At the end of the story, I would be describing a guy I went to school with, who was kind of a "misfit" and couldn't play sports very well. Once we were playing softball and he was somehow playing way out, beyond the outfielders, kind of standing around. Well, the ball went past the outfielders right to him, and this was his big chance to do something. "Throw the ball, throw the ball!" we cried, as the runners circled the bases. And ... "he threw the ball up and over the fence - behind him!"
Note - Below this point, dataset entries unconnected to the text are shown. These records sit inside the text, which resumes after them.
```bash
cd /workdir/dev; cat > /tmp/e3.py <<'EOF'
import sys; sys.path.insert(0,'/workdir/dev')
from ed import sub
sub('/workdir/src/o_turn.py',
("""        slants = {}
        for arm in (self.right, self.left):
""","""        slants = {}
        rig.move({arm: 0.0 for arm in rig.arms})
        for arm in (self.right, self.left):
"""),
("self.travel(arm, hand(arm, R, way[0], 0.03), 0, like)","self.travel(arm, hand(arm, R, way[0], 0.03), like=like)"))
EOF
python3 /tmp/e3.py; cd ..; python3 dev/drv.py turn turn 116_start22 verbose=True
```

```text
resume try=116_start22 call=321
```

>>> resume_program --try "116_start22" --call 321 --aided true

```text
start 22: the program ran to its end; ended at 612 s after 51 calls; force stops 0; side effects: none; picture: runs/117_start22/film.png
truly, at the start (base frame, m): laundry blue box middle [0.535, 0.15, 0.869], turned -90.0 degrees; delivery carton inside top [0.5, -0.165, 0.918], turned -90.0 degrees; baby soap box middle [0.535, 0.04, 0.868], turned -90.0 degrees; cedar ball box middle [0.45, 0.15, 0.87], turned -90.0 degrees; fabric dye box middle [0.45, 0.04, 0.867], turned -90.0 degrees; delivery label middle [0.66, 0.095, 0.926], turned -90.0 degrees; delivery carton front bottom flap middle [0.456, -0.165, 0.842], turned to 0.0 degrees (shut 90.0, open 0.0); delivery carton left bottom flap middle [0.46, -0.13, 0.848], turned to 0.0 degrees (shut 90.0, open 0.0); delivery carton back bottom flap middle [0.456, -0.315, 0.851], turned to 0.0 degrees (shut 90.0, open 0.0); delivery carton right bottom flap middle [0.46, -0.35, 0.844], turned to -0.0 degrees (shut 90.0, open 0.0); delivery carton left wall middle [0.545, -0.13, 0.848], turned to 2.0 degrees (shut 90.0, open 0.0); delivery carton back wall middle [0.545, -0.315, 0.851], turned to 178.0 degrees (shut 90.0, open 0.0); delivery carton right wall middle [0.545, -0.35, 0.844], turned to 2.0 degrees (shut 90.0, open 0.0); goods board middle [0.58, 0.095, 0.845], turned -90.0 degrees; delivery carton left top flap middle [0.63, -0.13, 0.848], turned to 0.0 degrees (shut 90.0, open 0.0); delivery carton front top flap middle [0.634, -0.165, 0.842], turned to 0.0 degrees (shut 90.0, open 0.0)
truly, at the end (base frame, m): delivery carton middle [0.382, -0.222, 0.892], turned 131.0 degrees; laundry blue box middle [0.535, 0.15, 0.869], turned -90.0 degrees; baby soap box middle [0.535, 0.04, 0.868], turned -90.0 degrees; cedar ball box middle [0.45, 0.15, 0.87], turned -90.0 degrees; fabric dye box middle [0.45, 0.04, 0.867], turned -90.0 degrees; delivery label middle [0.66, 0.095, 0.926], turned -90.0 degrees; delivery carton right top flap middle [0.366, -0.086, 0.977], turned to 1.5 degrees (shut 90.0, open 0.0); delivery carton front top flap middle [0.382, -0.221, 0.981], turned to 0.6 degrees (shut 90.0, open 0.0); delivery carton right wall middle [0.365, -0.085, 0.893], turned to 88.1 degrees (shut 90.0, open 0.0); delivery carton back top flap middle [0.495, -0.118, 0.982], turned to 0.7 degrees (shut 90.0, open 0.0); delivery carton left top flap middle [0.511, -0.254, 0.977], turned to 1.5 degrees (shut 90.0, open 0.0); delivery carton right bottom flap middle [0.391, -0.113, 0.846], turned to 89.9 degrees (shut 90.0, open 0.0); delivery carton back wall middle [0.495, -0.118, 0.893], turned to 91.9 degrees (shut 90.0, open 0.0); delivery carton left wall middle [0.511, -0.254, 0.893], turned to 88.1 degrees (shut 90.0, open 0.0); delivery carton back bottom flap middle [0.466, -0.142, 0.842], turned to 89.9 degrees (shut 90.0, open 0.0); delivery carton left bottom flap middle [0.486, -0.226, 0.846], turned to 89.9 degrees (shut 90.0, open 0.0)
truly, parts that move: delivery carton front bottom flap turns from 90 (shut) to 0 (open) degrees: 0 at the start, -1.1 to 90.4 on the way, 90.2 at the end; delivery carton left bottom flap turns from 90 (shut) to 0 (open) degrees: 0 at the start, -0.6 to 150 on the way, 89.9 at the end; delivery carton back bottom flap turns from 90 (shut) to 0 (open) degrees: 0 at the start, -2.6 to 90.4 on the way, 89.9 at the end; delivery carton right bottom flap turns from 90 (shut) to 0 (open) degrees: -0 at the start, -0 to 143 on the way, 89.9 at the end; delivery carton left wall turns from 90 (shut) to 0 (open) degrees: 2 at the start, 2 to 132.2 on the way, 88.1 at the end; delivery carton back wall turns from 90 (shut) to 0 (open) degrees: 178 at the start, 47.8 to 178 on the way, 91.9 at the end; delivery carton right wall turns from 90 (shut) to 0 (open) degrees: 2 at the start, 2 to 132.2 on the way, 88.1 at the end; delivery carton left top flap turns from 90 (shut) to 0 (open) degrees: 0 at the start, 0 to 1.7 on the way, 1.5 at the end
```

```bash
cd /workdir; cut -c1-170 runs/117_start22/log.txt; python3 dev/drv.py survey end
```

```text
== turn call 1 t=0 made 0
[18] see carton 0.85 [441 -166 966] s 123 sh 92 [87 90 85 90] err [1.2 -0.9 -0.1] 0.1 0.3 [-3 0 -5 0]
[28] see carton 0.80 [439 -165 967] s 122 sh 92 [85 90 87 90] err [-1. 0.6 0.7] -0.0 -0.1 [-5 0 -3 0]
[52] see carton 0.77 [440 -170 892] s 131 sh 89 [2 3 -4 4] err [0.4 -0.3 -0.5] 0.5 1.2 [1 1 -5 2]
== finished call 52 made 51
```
Well, I found out later that Steve and Renee', during various parts of the story and especially at this part, would entertain themselves by lip-synching my exact words with me, knowing exactly what I was going to say. They'd mouth to each other "Up and over the fence - behind him!" They thought this was hysterical, and continued to amuse themselves in this way throughout the later part of the tour. However, at the end of the tour, many of the phrases were stuck indelibly in their minds - thus, I had my revenge.
Writing
As these stories became structured, here's no reason why diligent Christians or the apostles themselves wouldn't have ever written them down. It's more likely that they created lists of sayings, evangelism tract-notes, and possibly even outlines.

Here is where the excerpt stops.